不知什么时候桌前竟然摆放了一套茶具,郑允依走上前去倒了盏茶递给了江之初。
江之初有些惊讶的结果茶盏:“这里还能有茶?”
郑允依唇瓣微抿,笑道:“假的,图一乐趣罢了。”
江之初抿了一口,当场做出一套痛苦面具:“好苦啊!”
“是吗?”
郑允依提起茶壶给自己倒了一杯,抿了一口淡然道:“我倒觉得还好,比起那日喝过的甘甜多了。”
江之初垂下眼睑:“阿瑾的茶再苦都是甘甜的。
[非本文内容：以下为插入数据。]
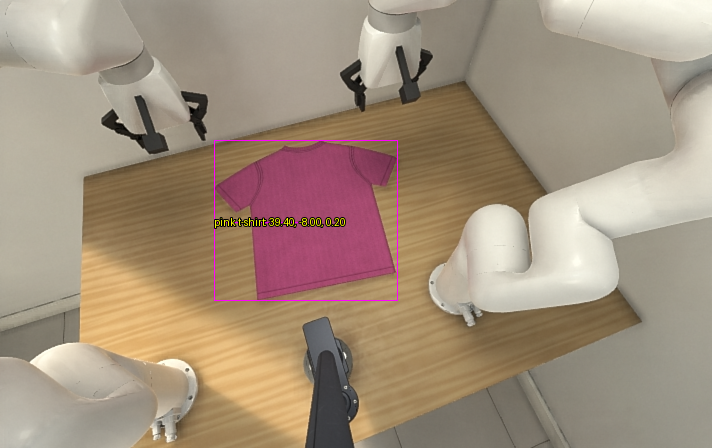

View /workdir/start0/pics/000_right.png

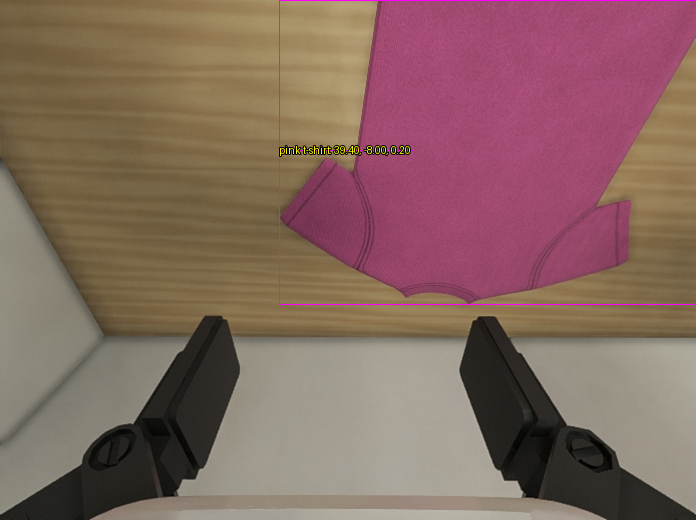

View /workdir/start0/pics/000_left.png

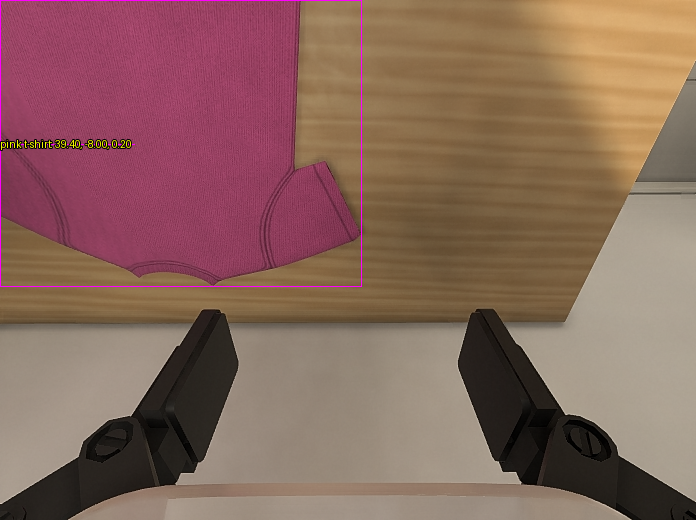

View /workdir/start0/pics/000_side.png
”
“茶哪里比得上她苦?”
“什么意思?”
郑允依放下茶盏走到她身边坐下,漆黑的双眸对上了那对纯粹干净的琥珀:“我说过,我就是你,你就是我,你心里所想我早都明了了,你以为自己没有走进她的心里,没有带她走出过去,你无法接受这样的她,对吗?”
江之初点了点头,握着茶盏的手紧了紧。
“我不知道你那里是什么样子的,但...身处她那个位子有太多的不得已,她若是不狠那他日便会被抛弃,心狠是她活下去唯一的筹码,连我都能理解她,你为什么不能呢?”
“可我只是想让她跟我说实话,把最真实的一面展示给我,我们在一起不就应该彼此坦诚相见吗?”
郑允依摇了摇头:“那你又何曾对她坦诚相见?”
江之初动摇了“我...我不可以。”
“你看,连你都有自己不得不保守的秘密,你又为何要求她对你坦诚相见呢?她已经为你改变的足够多了,你只需要记着她爱你便就够了。”
郑允依的话像是一把尖刀,生生的扎进了她的心里。
对啊...我又为何要那么强求她,原来残忍的不是魏昭瑾而是我自己。